Hmm. I see by the clock on the clubhouse wall that I should've left my cozy cubicle ages ago. And I haven't even gotten to Ballade, Haiku or Bizet (much). I have a unsettling feeling in the pit of my stomach that Tewsley will become the next Nilas Martins. But that's another post.

Link to comment

Just an aside here - I really have to disagree with the view of the corps dancers as being, on the whole, thin, very thin or emaciated. My dancing daughter and I both feel strongly that the corps does not look thin. In our views, there are two - one in particular who is also quite tall - who are quite thin...but frankly, I was commenting the other night that I found them on the whole to be quite "healthy" looking. Several of the corps members, in my opinion, have rather atypical ballet bodies...certainly they are not the stereotypical Balanchine bodies to be sure.

It's odd how different people see the same things and see them so differently, isn't it?

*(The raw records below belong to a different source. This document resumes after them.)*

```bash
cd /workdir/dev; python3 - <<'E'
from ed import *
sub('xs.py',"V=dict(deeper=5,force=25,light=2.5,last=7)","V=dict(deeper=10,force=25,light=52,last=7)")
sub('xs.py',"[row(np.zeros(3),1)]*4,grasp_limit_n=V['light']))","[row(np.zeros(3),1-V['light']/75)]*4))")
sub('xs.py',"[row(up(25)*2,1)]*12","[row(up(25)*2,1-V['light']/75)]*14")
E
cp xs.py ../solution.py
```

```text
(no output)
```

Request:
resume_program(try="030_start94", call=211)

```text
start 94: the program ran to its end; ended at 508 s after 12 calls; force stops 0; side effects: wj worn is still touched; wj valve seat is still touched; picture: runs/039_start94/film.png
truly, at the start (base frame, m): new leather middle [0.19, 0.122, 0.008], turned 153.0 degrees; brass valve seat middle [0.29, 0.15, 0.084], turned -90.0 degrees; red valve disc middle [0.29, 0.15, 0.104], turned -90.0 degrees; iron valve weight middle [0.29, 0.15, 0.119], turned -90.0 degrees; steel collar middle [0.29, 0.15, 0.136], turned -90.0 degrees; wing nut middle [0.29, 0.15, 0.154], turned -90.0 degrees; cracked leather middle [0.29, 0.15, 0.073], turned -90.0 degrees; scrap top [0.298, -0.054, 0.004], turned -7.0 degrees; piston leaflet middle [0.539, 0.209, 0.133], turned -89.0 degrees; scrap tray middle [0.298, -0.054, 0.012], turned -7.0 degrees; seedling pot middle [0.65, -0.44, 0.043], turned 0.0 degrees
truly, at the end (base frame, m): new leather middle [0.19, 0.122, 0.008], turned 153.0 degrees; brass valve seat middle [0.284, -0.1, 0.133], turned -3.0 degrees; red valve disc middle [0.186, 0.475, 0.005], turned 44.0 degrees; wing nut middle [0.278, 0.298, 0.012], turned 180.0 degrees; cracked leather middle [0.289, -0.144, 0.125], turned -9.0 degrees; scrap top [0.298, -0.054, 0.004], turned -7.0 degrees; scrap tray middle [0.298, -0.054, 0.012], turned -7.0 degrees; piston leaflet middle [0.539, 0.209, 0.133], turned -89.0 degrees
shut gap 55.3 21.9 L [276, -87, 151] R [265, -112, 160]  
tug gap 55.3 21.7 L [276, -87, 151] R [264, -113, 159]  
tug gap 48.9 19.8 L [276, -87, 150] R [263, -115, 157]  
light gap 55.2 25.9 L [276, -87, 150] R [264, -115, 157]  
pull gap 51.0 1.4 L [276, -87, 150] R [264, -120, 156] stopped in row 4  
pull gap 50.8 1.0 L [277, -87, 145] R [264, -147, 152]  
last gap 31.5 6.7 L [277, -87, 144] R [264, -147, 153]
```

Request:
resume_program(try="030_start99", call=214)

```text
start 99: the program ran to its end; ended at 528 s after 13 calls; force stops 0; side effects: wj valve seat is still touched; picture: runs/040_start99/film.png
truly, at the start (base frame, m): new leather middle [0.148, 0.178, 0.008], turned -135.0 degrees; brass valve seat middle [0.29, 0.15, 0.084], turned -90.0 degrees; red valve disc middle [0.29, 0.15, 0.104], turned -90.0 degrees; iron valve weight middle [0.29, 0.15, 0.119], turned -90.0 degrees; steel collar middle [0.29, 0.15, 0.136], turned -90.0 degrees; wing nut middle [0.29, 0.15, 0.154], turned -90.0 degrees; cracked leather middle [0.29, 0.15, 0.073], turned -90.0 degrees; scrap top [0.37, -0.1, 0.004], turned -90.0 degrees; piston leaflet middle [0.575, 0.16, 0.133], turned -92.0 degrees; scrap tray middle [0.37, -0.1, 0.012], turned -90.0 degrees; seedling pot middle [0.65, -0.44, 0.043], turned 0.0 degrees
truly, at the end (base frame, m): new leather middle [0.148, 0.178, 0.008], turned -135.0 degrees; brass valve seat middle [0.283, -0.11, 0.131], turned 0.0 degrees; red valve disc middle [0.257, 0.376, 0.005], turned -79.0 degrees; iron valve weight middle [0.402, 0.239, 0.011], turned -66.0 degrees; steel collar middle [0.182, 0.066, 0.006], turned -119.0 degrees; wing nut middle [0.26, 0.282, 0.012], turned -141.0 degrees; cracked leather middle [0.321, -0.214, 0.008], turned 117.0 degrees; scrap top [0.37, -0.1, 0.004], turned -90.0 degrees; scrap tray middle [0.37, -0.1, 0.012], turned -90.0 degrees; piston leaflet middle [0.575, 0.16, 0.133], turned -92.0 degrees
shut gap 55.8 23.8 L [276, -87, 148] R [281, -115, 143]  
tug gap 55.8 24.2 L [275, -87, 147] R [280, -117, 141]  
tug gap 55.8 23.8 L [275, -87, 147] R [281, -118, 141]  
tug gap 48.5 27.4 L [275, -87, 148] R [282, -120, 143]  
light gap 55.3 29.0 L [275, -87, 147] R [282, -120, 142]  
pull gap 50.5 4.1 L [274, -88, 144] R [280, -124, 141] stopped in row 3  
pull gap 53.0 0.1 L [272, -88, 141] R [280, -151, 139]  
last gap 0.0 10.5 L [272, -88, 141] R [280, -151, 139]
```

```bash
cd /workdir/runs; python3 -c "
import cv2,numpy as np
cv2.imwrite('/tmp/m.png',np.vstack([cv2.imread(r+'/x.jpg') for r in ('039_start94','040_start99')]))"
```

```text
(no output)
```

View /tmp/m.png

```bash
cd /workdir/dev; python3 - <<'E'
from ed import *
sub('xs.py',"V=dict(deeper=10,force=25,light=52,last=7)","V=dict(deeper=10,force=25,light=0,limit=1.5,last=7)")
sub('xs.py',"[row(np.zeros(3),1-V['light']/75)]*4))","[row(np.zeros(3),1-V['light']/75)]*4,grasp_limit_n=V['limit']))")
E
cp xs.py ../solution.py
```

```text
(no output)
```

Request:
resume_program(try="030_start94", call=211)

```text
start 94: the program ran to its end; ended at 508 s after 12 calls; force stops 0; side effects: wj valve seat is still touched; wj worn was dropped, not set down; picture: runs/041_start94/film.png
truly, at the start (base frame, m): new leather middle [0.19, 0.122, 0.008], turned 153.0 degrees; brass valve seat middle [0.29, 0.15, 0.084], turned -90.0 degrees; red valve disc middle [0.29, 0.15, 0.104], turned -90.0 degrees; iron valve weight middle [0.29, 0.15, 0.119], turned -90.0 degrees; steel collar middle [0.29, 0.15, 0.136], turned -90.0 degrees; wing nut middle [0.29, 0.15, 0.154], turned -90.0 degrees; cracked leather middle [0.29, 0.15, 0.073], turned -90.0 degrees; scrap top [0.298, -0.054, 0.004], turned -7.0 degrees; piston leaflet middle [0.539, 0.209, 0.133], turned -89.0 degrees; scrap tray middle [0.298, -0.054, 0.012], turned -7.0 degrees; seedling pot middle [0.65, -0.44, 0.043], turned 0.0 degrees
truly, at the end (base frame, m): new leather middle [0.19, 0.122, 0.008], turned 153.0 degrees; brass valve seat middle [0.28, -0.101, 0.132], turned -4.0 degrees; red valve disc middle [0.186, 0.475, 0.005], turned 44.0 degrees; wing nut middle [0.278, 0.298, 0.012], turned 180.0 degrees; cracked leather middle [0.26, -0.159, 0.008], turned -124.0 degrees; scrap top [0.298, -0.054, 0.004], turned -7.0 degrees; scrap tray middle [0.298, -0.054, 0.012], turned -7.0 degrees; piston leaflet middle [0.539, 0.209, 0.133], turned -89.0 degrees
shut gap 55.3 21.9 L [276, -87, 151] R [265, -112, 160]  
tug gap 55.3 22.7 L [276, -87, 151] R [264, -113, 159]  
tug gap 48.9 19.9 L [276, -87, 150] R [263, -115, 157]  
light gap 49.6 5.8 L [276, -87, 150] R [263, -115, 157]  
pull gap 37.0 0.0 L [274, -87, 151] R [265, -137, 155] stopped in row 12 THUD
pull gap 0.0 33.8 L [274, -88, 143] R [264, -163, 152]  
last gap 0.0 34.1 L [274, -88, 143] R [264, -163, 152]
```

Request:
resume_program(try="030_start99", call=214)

To me, the corps looks quite healthy and actually quite happy too. To my eyes, there are many more smiles this season.

Link to comment

Who saw Kyra in Chaconne? Manhattnik, I am sure you did. Reviews please!

I had hoped to get to NY this week to see Kyra in Mozartiana and/or Chaconne. I don't think it is going to happen. Work responsibilities are calling.

Chaconne is repeated during spring season, but this is it for Mozartiana, and I'm not making any more trips to NY until March. ARRGGH.

Link to comment

Well, I completely agree with what everyone else has been saying about Maria K and Sofiane's stunning performances in Kammermusik 2. I really like that when Sylve is on the stage Maria has to rely on more than have just her beautiful body line. This is one of the few performances that she did more than just choreography. It must be a relief for her to share the stage, not the role with Sylve ;).

Ballade, the corp parts seemed like much of a rehash of Wallpurgisnacht. But Whelan was beautiful. Tewsley was fine, but he needs to loosen up a bit in this new rep.

Piano Pieces ... what a great performance, unlike what I have been reading in the other posts the corps in Piano Pieces was great! Young, enthusiastic, and cleanly together. Wouldn't it be nice if every piece could get as much attention as this "major revival" has gotten? Somogyi just stole the show for me, with Ansanelli in a close second. I think this ballet captures what Somogyi is all about with the possible exception of Concerto Barocco. She danced with such perfect fluidity, clarity, grace and musicality. I hope I don't take away from her performance by saying how much she looked like a young Kyra Nichols. Seeing her dance with Jared Angle makes me realize how unfortunate it was that he was injured last year. Not only is he better for her in terms of partnering technique, they are so well matched in terms of expression. Hopefully this is a partnership that can flourish, although I would also like to see her dance with Tewsley too.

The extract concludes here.